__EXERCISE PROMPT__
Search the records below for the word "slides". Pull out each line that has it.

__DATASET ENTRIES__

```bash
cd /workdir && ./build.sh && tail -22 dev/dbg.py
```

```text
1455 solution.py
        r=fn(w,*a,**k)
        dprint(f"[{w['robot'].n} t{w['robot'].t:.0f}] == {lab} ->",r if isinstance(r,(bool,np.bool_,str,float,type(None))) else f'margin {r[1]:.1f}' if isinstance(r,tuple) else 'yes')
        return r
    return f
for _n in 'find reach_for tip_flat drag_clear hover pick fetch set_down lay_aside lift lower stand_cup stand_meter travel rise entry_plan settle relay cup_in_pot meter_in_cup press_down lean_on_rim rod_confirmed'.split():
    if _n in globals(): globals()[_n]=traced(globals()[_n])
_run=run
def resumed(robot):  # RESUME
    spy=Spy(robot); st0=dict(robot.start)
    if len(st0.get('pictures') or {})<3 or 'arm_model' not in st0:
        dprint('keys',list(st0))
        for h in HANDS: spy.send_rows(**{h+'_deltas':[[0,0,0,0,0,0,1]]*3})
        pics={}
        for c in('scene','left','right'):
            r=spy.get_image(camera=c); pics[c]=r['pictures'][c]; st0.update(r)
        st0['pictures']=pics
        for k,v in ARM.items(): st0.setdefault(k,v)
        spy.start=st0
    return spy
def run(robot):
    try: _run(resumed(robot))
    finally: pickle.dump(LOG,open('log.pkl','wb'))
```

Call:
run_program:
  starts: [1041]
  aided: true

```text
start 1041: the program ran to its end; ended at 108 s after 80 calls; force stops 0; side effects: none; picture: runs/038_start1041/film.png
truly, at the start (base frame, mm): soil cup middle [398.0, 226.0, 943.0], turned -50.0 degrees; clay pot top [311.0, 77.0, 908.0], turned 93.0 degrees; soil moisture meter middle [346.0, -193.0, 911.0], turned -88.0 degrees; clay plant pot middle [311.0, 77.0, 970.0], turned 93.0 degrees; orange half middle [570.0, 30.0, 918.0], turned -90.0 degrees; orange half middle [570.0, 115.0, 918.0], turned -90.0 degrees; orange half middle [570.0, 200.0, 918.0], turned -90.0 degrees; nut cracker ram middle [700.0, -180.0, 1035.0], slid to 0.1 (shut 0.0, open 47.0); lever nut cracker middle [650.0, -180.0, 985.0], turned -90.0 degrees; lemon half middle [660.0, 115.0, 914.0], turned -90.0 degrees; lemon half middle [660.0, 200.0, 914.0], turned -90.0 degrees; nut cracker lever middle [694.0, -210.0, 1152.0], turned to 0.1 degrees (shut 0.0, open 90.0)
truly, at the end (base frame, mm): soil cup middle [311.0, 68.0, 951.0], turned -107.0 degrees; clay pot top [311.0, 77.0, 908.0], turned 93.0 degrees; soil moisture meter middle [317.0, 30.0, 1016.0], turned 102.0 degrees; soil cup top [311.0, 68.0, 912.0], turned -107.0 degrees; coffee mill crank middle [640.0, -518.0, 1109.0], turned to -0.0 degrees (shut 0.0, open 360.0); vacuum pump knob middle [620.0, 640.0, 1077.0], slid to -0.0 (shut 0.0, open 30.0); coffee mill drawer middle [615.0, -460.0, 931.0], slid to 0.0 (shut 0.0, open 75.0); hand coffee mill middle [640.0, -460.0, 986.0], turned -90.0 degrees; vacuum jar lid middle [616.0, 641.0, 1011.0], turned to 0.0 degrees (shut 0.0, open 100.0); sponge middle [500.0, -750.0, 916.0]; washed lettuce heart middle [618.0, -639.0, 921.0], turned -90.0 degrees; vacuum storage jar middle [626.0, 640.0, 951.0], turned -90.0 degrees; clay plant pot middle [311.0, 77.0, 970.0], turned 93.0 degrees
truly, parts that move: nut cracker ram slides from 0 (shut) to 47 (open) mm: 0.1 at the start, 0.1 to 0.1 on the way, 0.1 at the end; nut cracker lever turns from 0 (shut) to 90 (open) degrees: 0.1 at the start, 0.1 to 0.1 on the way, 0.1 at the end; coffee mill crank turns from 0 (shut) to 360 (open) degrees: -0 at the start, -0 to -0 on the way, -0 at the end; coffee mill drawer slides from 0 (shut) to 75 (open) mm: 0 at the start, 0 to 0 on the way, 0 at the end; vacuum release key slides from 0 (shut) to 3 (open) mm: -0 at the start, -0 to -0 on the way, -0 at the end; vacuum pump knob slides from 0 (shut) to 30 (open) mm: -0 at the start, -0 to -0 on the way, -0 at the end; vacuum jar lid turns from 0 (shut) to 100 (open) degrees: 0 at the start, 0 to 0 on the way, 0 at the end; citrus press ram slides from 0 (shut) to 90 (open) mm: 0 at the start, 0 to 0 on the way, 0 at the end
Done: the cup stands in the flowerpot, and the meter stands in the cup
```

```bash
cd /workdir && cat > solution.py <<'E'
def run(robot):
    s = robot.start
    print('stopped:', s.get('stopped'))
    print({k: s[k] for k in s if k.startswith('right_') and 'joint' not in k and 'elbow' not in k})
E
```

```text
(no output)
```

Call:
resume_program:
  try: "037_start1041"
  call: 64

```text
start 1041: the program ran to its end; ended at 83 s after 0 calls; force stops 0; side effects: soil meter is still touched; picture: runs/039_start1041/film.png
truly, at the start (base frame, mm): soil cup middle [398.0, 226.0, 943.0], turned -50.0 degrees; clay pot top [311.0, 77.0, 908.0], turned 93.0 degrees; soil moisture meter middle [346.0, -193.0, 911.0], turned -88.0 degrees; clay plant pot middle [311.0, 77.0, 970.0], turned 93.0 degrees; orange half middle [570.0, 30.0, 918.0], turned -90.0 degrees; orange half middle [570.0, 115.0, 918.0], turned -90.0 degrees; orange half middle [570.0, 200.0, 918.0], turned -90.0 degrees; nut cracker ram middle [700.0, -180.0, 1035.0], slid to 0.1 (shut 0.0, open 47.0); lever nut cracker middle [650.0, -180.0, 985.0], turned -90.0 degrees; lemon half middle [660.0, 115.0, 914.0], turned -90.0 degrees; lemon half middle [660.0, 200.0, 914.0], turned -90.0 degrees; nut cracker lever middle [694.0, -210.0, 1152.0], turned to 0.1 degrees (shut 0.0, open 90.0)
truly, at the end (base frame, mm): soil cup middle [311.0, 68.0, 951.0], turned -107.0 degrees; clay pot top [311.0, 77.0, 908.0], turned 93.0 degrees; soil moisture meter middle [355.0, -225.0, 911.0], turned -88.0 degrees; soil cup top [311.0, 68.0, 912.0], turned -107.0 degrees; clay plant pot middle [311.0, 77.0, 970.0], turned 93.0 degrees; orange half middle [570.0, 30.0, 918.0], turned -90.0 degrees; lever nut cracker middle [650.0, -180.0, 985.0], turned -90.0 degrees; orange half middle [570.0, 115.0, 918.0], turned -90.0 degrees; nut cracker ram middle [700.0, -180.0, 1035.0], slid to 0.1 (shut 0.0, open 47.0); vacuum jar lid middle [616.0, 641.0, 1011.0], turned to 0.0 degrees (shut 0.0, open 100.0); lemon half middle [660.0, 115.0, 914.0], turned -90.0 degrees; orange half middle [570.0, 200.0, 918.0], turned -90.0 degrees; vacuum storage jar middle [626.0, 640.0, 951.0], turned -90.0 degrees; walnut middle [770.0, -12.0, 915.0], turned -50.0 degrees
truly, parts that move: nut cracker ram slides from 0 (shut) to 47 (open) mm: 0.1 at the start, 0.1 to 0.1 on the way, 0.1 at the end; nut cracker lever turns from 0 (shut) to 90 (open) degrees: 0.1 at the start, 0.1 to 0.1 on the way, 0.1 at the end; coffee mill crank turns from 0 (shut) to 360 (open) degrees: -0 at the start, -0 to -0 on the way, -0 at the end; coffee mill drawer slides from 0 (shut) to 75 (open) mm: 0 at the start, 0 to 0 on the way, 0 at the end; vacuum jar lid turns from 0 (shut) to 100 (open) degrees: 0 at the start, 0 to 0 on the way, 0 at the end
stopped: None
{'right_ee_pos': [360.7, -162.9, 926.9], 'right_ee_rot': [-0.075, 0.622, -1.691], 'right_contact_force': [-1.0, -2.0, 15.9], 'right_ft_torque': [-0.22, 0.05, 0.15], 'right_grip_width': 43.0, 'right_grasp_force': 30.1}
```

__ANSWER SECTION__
truly, parts that move: nut cracker ram slides from 0 (shut) to 47 (open) mm: 0.1 at the start, 0.1 to 0.1 on the way, 0.1 at the end; nut cracker lever turns from 0 (shut) to 90 (open) degrees: 0.1 at the start, 0.1 to 0.1 on the way, 0.1 at the end; coffee mill crank turns from 0 (shut) to 360 (open) degrees: -0 at the start, -0 to -0 on the way, -0 at the end; coffee mill drawer slides from 0 (shut) to 75 (open) mm: 0 at the start, 0 to 0 on the way, 0 at the end; vacuum release key slides from 0 (shut) to 3 (open) mm: -0 at the start, -0 to -0 on the way, -0 at the end; vacuum pump knob slides from 0 (shut) to 30 (open) mm: -0 at the start, -0 to -0 on the way, -0 at the end; vacuum jar lid turns from 0 (shut) to 100 (open) degrees: 0 at the start, 0 to 0 on the way, 0 at the end; citrus press ram slides from 0 (shut) to 90 (open) mm: 0 at the start, 0 to 0 on the way, 0 at the end
truly, parts that move: nut cracker ram slides from 0 (shut) to 47 (open) mm: 0.1 at the start, 0.1 to 0.1 on the way, 0.1 at the end; nut cracker lever turns from 0 (shut) to 90 (open) degrees: 0.1 at the start, 0.1 to 0.1 on the way, 0.1 at the end; coffee mill crank turns from 0 (shut) to 360 (open) degrees: -0 at the start, -0 to -0 on the way, -0 at the end; coffee mill drawer slides from 0 (shut) to 75 (open) mm: 0 at the start, 0 to 0 on the way, 0 at the end; vacuum jar lid turns from 0 (shut) to 100 (open) degrees: 0 at the start, 0 to 0 on the way, 0 at the end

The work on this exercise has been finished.